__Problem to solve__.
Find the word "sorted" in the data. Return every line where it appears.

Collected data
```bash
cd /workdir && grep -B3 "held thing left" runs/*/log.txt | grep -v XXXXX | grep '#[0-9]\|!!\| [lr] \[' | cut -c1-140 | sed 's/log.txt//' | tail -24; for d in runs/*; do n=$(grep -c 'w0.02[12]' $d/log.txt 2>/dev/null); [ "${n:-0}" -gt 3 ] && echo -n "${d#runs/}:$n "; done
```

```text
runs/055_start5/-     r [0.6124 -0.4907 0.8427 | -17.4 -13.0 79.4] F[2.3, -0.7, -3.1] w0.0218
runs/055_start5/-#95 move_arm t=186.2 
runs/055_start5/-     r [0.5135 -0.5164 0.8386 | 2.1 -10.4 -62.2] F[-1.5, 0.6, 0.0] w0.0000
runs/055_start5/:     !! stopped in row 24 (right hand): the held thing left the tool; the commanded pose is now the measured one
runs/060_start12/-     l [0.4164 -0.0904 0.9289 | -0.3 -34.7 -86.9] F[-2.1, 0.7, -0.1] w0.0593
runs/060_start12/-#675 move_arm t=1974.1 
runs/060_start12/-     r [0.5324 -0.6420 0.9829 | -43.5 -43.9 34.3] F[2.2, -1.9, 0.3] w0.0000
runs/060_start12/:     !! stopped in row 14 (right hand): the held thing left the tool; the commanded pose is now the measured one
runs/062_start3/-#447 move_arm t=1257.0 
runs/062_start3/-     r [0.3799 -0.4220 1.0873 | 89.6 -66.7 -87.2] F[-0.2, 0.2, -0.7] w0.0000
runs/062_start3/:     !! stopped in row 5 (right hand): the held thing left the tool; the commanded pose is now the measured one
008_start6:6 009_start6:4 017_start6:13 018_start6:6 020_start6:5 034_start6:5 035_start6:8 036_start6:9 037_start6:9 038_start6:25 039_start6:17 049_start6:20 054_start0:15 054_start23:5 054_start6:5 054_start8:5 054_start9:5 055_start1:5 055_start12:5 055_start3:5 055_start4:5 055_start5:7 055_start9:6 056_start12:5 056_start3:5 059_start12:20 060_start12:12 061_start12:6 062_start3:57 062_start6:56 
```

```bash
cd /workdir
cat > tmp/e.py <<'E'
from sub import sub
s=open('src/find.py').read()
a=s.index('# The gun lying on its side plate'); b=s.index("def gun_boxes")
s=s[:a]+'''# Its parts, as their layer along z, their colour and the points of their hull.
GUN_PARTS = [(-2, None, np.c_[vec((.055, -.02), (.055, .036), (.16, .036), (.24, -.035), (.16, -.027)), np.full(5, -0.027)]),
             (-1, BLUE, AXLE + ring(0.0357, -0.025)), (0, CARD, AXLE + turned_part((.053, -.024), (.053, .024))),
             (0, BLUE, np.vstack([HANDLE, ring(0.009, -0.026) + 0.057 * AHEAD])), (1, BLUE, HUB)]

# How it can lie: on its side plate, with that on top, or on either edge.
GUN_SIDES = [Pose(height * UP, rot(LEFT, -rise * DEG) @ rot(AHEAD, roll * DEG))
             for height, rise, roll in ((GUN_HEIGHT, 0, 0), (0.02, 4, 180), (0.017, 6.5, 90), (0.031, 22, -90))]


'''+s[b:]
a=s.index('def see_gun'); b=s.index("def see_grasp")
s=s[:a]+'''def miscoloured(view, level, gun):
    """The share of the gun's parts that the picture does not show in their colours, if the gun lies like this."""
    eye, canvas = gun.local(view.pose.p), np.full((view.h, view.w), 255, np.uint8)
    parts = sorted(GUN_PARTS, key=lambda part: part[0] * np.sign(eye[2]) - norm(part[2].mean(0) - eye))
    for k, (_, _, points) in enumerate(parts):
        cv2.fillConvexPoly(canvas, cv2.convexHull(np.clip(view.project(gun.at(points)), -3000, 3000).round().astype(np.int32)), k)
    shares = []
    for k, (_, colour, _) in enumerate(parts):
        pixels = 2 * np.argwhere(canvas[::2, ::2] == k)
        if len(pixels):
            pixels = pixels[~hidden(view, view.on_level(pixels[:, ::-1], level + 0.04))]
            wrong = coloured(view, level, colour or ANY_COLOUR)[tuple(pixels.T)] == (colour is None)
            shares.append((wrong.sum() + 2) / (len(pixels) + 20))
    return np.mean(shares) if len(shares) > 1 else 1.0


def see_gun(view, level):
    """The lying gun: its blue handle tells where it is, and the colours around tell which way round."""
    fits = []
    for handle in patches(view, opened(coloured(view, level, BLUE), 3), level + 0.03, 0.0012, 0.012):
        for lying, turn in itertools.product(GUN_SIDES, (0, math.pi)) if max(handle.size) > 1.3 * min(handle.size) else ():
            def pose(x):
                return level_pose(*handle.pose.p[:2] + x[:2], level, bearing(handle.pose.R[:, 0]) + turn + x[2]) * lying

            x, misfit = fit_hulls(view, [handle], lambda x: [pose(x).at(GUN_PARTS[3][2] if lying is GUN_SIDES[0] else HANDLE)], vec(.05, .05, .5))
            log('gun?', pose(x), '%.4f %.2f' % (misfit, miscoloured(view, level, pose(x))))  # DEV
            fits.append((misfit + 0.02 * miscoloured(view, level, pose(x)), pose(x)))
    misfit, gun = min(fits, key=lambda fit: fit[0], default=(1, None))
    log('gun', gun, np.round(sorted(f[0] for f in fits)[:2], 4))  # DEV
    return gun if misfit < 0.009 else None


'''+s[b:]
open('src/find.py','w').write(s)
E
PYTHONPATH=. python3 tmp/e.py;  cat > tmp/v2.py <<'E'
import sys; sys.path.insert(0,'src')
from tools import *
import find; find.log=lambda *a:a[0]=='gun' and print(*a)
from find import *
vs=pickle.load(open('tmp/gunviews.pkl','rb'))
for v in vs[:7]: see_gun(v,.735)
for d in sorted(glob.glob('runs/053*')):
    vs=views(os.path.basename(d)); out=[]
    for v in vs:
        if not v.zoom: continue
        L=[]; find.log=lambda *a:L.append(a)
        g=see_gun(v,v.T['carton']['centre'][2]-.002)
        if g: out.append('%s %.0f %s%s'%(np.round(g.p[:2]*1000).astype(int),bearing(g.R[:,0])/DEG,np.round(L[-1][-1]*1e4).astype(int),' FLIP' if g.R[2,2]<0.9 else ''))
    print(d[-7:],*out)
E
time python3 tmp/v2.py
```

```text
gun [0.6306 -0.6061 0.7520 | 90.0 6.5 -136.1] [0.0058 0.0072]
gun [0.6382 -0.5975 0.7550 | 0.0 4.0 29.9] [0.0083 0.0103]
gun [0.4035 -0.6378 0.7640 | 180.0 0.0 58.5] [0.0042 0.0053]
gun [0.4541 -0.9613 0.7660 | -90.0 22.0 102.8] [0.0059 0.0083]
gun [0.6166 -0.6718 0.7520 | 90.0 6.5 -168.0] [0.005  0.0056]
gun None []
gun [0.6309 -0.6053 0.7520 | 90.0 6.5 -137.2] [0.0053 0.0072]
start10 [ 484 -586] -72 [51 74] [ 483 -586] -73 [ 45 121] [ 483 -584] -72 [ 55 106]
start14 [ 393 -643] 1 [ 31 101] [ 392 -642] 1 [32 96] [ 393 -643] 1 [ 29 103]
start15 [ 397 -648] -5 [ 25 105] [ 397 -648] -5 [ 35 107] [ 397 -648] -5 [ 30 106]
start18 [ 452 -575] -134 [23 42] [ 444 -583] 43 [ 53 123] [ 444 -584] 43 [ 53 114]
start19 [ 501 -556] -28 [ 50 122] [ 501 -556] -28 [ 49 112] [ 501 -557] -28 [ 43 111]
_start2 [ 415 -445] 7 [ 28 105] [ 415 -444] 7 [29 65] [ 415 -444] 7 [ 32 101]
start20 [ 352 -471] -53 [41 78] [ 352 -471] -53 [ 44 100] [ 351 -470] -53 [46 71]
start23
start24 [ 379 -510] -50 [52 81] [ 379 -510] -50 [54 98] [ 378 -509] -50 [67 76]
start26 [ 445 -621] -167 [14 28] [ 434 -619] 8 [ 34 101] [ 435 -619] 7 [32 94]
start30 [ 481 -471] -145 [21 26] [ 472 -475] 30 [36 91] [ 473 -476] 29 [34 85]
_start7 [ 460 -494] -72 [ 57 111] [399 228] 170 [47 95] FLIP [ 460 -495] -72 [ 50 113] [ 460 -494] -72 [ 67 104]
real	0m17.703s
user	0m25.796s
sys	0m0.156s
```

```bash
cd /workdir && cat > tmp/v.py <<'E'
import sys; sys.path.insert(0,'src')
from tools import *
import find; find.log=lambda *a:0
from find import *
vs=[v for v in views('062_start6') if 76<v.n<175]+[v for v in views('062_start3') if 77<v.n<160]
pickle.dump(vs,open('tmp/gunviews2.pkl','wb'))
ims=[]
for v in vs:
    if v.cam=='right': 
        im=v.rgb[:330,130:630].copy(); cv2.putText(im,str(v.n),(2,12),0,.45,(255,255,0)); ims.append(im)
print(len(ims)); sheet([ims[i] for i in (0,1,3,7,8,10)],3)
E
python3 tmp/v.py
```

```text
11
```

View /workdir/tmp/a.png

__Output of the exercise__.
    parts = sorted(GUN_PARTS, key=lambda part: part[0] * np.sign(eye[2]) - norm(part[2].mean(0) - eye))
    log('gun', gun, np.round(sorted(f[0] for f in fits)[:2], 4))  # DEV
for d in sorted(glob.glob('runs/053*')):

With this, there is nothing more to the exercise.